I believe education is the key here in delaying sexual intamacy until a person has a haelthy relationship with themselves, others and the world where there is respect, however we can say all we wanmt and people may still decide for themselves, though I believe parents, care givers should guide young people well and have open lines of communication or at least a safe place ie counselor to consult with inshallah.

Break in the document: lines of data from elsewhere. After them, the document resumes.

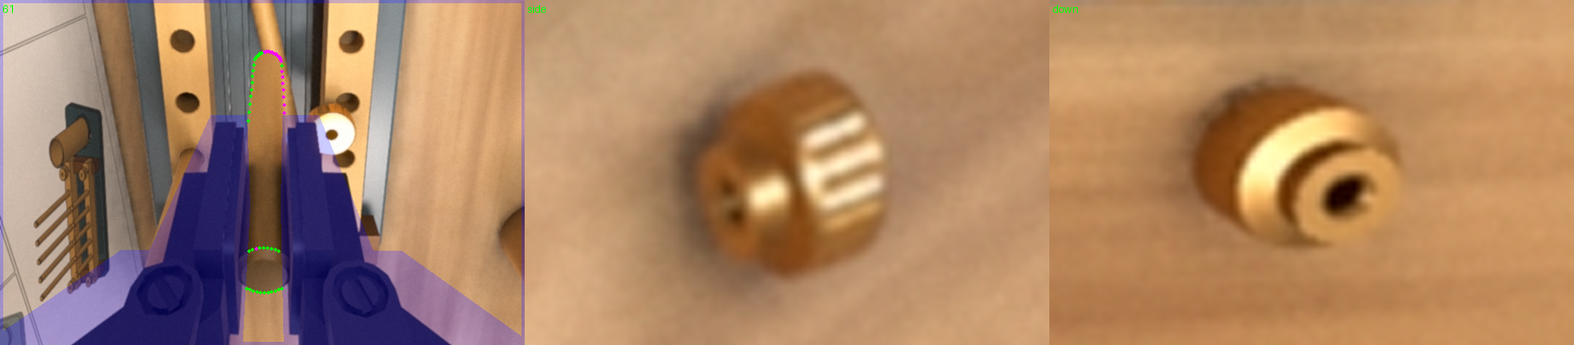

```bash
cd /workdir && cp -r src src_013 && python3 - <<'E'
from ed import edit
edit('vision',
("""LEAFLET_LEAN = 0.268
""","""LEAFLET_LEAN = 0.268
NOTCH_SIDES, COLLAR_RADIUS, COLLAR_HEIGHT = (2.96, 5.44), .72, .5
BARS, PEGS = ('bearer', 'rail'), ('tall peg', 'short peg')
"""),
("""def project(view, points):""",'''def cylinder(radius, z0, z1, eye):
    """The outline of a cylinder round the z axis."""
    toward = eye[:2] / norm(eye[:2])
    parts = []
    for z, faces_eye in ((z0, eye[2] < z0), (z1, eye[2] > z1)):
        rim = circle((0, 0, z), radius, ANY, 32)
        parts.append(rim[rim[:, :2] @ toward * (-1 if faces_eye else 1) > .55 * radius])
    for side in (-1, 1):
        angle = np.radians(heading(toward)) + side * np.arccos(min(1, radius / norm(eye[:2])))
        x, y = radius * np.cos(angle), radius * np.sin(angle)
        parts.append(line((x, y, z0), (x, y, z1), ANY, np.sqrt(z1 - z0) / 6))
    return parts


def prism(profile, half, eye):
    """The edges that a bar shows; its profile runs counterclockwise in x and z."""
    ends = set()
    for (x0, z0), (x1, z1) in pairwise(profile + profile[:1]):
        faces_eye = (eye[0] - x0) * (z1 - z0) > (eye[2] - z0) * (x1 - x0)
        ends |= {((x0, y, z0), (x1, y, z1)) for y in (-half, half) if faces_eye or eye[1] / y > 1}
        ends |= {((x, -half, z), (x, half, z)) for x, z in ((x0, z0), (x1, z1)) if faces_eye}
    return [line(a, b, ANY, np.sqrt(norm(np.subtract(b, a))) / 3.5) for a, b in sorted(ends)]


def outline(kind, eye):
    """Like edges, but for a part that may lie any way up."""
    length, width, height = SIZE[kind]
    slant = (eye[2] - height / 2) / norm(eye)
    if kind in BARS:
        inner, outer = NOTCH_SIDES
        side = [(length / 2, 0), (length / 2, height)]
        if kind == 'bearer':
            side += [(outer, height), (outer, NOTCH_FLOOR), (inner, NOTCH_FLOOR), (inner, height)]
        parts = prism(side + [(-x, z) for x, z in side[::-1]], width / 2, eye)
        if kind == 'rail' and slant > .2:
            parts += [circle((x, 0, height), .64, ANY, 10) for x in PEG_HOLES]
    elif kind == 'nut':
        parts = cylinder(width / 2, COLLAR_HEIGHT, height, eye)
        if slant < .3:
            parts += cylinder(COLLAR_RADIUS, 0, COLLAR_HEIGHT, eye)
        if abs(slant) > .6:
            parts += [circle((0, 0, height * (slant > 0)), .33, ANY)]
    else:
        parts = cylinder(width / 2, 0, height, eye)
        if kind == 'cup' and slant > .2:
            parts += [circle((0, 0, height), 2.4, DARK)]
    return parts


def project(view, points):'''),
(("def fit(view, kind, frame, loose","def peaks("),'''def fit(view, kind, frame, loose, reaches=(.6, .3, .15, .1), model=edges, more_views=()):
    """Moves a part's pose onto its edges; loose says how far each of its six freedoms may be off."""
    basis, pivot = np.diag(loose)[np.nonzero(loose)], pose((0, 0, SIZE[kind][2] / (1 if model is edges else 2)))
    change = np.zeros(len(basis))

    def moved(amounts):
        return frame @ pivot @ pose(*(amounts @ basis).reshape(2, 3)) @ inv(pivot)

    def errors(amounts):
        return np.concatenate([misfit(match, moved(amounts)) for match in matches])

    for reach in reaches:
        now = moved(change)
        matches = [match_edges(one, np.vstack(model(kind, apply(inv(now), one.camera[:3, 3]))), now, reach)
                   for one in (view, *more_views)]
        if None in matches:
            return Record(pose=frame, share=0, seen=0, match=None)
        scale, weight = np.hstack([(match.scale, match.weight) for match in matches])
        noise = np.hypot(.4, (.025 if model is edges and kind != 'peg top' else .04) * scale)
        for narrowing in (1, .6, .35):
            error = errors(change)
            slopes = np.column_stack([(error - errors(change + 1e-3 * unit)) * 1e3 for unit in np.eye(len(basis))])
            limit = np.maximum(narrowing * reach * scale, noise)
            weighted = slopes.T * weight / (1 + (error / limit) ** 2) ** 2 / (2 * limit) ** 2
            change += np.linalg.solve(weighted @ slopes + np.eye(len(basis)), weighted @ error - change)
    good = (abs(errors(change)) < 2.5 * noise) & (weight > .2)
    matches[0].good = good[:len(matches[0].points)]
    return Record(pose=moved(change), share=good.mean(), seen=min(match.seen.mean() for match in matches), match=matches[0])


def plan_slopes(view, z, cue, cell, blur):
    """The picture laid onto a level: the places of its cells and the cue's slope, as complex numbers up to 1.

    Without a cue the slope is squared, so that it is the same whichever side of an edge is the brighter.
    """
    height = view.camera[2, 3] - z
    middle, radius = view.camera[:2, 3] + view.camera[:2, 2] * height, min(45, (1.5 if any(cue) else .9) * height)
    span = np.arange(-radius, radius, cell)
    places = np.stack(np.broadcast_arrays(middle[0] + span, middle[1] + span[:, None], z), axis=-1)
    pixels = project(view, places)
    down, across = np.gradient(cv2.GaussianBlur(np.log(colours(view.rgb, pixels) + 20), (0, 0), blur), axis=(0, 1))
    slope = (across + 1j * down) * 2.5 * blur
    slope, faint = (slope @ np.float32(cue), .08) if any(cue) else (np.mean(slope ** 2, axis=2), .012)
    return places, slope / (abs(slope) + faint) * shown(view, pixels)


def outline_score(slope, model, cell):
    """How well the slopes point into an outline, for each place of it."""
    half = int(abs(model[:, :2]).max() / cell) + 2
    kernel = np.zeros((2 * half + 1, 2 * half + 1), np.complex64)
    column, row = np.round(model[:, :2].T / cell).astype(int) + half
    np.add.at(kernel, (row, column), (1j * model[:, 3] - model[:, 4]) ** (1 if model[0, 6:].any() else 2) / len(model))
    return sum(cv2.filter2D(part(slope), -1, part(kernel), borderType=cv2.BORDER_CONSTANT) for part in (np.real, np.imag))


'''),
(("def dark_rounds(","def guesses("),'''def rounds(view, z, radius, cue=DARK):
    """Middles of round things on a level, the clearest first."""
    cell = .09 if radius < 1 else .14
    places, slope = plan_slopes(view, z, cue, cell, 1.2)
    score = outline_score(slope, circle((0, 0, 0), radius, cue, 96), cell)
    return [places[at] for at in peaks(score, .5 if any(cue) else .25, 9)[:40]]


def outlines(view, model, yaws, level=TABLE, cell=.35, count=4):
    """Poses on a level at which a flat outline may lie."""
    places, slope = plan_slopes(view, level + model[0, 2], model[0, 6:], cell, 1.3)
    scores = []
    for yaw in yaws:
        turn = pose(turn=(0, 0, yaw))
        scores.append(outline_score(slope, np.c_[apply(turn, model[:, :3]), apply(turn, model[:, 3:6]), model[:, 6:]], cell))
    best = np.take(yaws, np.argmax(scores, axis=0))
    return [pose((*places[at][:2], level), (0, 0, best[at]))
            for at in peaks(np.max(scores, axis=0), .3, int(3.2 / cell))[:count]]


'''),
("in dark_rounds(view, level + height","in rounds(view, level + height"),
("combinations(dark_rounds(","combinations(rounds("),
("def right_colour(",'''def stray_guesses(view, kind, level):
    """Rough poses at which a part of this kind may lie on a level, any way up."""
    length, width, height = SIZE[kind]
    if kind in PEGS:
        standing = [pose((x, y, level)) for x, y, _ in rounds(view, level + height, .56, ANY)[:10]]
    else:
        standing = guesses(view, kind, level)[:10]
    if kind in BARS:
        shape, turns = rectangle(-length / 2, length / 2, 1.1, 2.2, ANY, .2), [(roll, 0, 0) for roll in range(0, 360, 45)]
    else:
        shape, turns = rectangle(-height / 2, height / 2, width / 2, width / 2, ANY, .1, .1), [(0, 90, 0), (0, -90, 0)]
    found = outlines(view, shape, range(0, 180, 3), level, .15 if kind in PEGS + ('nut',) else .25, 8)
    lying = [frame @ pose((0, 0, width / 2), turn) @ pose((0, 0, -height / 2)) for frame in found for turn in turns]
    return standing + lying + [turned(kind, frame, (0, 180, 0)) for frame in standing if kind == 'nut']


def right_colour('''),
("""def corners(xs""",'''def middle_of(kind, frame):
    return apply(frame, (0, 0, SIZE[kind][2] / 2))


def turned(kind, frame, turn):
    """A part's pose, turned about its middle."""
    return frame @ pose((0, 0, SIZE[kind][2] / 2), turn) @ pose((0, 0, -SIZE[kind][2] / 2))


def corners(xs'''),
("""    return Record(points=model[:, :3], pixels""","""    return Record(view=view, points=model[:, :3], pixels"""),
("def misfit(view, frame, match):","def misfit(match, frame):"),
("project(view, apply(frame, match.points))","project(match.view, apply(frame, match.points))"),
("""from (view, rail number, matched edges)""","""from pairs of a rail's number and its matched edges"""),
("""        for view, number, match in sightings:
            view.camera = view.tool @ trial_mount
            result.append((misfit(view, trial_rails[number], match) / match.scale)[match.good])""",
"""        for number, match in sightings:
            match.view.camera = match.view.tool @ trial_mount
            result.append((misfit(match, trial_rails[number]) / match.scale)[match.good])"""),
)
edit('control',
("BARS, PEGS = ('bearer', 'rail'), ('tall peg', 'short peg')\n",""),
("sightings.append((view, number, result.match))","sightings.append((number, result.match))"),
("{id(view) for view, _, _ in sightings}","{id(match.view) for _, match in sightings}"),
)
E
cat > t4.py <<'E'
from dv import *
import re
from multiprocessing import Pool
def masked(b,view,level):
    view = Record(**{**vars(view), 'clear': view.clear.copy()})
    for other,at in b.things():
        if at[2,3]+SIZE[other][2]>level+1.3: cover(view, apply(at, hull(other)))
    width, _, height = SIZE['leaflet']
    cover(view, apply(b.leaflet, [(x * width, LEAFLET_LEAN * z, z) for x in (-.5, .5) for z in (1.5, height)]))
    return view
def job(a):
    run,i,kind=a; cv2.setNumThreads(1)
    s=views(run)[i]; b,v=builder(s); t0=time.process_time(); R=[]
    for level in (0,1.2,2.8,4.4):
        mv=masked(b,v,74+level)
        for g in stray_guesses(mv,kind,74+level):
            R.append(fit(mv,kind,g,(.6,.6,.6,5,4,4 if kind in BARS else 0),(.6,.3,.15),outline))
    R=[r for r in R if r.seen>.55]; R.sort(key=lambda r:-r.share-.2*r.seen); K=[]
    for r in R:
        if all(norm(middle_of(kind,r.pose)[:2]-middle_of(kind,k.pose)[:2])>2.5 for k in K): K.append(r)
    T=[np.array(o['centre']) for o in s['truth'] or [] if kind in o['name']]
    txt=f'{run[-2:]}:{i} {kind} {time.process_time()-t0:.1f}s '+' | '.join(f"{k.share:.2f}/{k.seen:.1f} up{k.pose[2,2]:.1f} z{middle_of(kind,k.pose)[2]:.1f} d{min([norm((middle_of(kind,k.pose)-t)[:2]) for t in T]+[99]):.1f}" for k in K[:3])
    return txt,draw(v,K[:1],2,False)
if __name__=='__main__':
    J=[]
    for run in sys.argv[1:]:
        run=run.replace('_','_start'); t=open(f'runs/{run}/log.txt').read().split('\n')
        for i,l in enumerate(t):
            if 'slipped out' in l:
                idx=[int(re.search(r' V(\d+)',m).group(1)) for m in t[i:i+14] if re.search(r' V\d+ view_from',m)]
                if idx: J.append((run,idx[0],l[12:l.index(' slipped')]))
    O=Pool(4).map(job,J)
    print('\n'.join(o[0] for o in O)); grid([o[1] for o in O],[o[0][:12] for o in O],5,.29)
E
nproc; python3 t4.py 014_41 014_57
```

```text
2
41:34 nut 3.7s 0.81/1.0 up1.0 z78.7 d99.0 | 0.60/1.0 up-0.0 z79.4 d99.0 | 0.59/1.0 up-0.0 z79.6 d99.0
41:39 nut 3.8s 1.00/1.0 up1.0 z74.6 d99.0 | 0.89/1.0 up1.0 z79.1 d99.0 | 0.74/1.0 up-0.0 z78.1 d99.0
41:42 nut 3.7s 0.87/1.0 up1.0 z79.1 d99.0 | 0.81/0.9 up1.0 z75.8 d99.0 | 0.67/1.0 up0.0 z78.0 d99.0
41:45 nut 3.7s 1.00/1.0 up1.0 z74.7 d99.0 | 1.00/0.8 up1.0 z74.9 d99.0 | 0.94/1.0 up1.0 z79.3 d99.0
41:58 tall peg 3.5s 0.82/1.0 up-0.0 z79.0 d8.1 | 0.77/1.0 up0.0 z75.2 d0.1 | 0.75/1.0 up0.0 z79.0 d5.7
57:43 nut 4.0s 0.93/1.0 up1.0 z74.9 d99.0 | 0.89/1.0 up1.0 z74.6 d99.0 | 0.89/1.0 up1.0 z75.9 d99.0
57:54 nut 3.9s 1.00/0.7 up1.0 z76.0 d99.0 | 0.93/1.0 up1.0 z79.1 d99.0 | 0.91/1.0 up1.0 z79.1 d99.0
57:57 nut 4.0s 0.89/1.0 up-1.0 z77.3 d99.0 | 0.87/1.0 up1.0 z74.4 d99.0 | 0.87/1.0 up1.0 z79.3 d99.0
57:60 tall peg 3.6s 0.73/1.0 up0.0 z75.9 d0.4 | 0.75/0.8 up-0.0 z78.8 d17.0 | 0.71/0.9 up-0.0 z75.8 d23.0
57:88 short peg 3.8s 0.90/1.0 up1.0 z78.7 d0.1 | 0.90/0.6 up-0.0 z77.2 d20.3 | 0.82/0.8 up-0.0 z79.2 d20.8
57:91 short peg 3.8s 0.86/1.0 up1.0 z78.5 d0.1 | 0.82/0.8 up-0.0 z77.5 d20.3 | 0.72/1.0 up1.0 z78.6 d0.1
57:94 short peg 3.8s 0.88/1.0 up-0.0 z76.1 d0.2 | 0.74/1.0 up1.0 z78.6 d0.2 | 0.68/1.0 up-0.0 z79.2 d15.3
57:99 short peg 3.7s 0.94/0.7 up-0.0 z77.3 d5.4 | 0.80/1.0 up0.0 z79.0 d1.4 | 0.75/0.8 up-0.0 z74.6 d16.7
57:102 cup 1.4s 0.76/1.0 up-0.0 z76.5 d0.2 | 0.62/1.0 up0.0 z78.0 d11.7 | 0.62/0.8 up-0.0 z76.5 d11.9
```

Anne Marie Elderkin Habibi

 



-------------
Judgement day passes in the moment we decide something needs attention & we take positive action. Then there will be a great sorting out of people into groups, Inspired by Surah 99 Ayat 1-8


Posted By: herjihad
Date Posted: 07 November 2005 at 4:31pm

Bismillah,

Go to that link mentioned above.

It won't work out for you in any nice way with what you have described.  Whether Rudy's thought that it might be an excuse is right or not, either way, he is not the guy for you.  The only way it would work is if he made a stand for you right now of his own accord.  And knowing these guys, he won't. 

They don't understand that bravery can be exhibited in a situation like this.  They see it as disrespect for their families.  But then, who made him put himself in this situation?  He did.  He doesn't want to take responsibility.  He is a coward, and you don't need that.

Stop looking at the good things in him, and notice what a bad thing he is doing now, right now.  Be patient; don't despair; and seek Allah, SWT's guidance in all things.

Rudy,

You know that the older guys have to object to a post like that in the general section.  Please don't threaten people with manilla envelopes anymore!



-------------
Al-Hamdulillah (From a Married Muslimah) La Howla Wa La Quwata Illa BiLLah - There is no Effort or Power except with Allah's Will.